At a community meeting held in May, the LA Times reported, laid-off workers chided residents for destroying their livelihoods by blaming Exide for their problems. Residents begged Exide to think of the health of their children -- many of whom, they claimed, were being or could be sickened by the plant.
Exide itself appeared unmoved by the anecdotal claims of illness or potential harms to health. The degraded pipe and concerns over emissions were issues the DTSC had been aware of for several years, they acknowledged in their legal notice of defense. The DTSC's sudden declaration that these concerns were of immediate danger, they claimed, were more about politics than concern for the welfare of the surrounding communities.
Moreover, in filing for bankruptcy in early June, Exide cited the closure of the Vernon recycling facility as putting a significant dent in the quantity of lead it was able to supply to its own US-based manufacturing plants. Having to source lead from elsewhere drove up costs, they said, thereby harming the corporation's operations nationwide.

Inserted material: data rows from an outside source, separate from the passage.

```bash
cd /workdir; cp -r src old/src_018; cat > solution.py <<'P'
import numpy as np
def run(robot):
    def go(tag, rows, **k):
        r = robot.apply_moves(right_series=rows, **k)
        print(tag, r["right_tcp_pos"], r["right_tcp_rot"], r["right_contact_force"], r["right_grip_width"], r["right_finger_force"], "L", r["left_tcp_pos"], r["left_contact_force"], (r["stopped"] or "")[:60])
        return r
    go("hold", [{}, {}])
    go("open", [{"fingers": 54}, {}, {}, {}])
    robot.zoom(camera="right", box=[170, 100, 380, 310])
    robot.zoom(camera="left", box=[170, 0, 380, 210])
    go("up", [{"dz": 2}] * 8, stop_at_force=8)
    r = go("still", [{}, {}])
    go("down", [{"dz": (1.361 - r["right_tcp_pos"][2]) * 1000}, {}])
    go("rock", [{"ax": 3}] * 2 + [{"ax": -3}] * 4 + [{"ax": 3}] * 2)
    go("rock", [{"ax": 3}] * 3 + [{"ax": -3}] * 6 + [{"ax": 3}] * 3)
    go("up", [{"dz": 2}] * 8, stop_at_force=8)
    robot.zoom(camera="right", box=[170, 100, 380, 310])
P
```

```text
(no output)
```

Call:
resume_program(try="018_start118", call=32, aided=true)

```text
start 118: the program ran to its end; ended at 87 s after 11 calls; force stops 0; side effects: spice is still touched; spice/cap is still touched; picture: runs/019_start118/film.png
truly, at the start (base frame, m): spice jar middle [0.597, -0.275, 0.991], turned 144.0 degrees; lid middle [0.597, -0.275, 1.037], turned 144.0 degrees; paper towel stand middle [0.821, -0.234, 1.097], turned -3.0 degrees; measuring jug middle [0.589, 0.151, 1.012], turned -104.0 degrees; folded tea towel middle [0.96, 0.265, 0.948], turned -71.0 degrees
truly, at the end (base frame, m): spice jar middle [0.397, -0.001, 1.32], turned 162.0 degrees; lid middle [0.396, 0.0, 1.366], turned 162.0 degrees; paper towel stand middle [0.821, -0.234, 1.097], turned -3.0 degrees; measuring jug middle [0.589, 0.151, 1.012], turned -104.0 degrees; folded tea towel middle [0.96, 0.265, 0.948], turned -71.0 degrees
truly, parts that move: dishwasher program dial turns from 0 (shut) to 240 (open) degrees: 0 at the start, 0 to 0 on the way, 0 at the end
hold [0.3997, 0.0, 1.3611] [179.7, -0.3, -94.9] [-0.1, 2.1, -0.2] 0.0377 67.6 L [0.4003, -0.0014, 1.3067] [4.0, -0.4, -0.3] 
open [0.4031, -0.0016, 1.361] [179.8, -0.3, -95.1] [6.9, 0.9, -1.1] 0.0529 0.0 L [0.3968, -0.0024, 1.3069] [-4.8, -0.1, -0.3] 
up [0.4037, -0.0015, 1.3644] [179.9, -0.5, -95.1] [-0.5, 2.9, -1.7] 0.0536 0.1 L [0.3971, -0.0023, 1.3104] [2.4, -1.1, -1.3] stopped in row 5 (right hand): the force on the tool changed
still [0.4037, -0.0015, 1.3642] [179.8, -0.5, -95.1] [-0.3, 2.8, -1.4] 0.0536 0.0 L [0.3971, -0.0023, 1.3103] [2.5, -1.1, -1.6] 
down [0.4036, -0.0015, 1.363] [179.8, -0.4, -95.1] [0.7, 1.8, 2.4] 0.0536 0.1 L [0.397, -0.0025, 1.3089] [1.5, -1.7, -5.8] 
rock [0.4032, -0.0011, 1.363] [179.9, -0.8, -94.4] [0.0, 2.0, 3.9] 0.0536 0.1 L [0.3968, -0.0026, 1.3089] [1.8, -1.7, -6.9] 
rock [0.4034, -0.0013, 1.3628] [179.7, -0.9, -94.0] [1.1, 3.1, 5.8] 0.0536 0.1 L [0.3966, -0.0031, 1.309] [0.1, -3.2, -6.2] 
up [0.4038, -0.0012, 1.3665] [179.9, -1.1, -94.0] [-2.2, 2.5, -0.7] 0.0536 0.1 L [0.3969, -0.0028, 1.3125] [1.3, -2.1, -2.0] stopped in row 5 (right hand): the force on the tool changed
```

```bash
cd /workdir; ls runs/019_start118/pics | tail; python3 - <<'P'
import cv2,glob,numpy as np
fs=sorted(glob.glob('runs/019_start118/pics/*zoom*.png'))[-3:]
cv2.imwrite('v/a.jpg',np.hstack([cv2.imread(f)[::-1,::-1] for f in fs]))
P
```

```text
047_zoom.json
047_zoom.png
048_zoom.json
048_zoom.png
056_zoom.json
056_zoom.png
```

In a somewhat shocking move, Los Angeles Superior Court Judge Luis Lavin agreed.
On June 16, the judge said that "irreparable harm" could come to the corporation while hearings dragged on to determine the extent to which the public was at genuine risk from plant emissions and ruled that the plant could reopen, pending a favorable ruling in today's hearing. (To see DTSC's response to Exide's claims, click here)
No word if the hearing will finally force Exide to file for a permanent operating permit as required by the 1976 Resource Conservation and Recovery Act. Exide took over the long-standing plant in 2000, but has operated the plant at "interim status" for over a decade now and remains the only hazardous waste facility in the state that does not yet have a permit.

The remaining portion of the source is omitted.